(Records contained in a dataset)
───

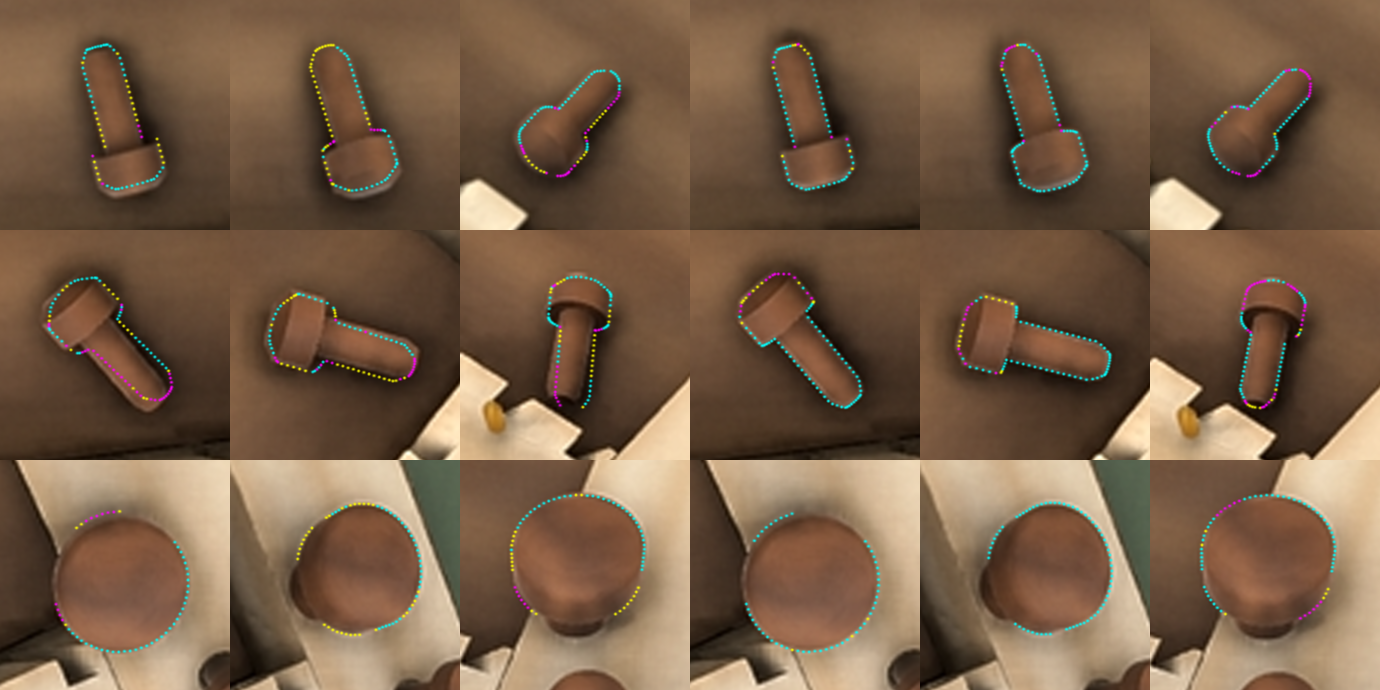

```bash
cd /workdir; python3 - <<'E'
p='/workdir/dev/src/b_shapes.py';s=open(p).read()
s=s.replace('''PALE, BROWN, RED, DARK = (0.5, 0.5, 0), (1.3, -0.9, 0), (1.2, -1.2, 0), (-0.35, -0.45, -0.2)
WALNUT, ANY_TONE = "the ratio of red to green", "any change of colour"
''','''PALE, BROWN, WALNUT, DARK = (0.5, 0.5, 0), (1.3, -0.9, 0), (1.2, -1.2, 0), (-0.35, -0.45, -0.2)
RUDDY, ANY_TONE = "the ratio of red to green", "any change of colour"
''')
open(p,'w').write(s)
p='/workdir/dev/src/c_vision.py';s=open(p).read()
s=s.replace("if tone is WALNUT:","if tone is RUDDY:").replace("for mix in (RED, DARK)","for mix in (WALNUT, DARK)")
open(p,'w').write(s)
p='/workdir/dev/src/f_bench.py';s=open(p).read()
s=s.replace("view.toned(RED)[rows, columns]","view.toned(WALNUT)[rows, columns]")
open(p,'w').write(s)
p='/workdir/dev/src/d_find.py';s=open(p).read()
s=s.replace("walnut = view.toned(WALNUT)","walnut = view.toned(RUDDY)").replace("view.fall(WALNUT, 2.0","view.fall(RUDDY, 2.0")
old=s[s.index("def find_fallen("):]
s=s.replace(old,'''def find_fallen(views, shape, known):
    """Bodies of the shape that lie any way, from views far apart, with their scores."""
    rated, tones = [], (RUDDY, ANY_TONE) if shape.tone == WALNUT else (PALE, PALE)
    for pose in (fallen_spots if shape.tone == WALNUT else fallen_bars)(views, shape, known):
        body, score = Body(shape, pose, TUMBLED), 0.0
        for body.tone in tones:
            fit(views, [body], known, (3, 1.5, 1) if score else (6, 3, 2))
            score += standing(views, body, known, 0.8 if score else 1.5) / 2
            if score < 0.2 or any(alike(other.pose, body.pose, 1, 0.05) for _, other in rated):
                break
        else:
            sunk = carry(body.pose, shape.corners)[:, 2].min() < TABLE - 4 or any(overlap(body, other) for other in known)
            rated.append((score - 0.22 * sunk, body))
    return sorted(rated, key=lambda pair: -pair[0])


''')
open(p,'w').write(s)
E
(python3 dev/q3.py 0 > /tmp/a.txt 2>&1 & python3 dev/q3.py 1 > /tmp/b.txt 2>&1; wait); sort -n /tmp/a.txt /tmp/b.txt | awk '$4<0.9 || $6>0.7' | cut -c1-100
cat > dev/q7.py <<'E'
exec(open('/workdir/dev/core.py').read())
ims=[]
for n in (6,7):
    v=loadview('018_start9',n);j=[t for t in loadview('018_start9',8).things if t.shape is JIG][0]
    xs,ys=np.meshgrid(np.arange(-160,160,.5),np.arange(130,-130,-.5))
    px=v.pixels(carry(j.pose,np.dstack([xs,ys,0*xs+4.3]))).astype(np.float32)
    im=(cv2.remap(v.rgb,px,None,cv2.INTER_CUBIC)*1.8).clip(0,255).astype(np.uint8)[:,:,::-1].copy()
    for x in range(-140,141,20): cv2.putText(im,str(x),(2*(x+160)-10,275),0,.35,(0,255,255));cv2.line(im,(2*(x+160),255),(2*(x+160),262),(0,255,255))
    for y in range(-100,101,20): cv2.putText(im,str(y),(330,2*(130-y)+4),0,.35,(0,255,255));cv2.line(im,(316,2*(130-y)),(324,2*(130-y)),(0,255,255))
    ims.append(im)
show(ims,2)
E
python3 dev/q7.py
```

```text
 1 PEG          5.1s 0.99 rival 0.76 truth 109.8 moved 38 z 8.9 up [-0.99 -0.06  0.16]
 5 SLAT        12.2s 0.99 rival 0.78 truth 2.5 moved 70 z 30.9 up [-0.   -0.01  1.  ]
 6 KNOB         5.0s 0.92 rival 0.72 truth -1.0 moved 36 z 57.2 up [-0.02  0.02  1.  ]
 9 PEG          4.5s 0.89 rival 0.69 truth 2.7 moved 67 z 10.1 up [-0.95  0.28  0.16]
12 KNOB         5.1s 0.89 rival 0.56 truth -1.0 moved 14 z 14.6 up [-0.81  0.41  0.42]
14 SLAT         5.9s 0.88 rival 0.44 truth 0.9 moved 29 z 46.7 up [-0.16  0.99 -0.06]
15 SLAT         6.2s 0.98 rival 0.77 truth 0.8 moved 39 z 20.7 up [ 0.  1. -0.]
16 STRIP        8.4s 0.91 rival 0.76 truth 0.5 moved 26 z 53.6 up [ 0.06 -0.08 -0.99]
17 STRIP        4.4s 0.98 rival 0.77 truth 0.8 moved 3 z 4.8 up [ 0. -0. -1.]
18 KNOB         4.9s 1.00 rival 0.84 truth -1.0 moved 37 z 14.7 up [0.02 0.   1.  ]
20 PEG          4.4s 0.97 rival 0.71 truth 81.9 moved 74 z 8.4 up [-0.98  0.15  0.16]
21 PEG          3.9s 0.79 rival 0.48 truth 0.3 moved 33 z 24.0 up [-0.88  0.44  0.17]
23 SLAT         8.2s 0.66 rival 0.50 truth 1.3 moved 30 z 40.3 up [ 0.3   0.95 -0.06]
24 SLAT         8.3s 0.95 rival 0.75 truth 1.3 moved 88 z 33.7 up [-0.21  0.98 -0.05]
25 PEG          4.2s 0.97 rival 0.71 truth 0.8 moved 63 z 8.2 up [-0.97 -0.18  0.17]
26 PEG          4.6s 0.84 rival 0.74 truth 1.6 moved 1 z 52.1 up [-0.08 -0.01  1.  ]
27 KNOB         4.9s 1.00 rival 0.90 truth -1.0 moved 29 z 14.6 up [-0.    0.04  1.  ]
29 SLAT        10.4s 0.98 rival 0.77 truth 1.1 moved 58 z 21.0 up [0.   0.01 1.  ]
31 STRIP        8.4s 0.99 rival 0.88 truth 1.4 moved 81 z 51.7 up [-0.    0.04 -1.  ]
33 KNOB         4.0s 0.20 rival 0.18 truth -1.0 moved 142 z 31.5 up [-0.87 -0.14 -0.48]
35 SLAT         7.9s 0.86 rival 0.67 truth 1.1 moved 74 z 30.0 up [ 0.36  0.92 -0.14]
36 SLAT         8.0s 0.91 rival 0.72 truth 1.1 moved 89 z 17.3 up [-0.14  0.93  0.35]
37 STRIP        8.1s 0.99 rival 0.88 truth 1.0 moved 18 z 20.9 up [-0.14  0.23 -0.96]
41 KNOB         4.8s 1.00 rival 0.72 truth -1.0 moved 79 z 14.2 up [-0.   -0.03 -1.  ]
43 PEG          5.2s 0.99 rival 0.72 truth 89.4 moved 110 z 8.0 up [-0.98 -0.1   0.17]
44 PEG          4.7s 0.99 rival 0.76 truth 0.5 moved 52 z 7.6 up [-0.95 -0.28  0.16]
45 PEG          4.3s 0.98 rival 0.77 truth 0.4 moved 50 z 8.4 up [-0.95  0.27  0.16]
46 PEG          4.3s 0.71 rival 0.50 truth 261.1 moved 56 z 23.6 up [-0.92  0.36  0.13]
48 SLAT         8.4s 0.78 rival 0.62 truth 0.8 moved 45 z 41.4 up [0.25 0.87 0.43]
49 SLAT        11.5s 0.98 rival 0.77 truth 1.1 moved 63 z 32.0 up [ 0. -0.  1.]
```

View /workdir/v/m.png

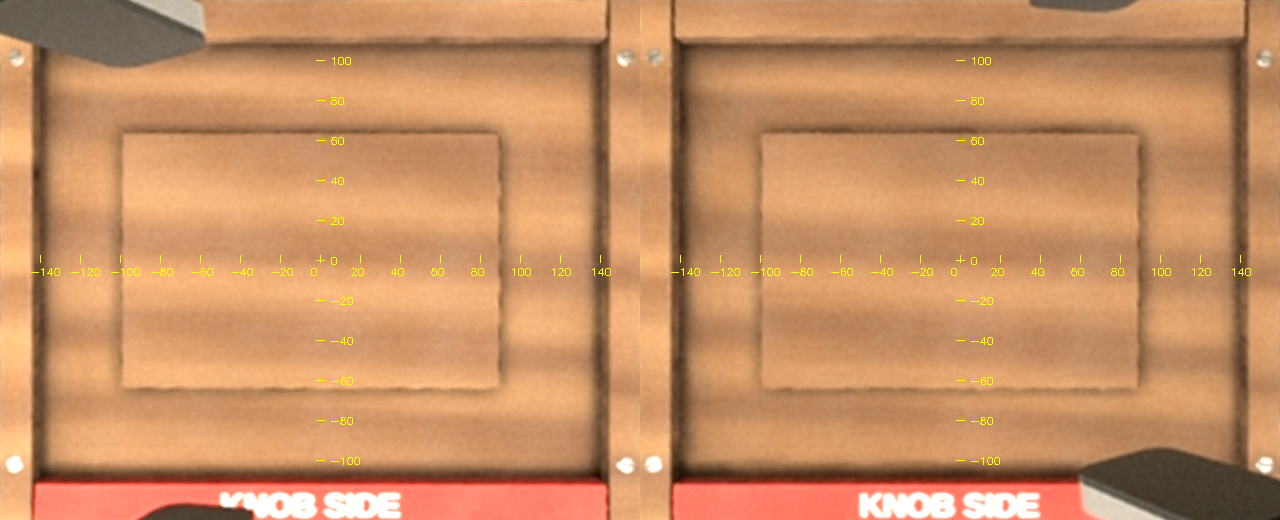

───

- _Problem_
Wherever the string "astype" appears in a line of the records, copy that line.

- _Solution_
    px=v.pixels(carry(j.pose,np.dstack([xs,ys,0*xs+4.3]))).astype(np.float32)
    im=(cv2.remap(v.rgb,px,None,cv2.INTER_CUBIC)*1.8).clip(0,255).astype(np.uint8)[:,:,::-1].copy()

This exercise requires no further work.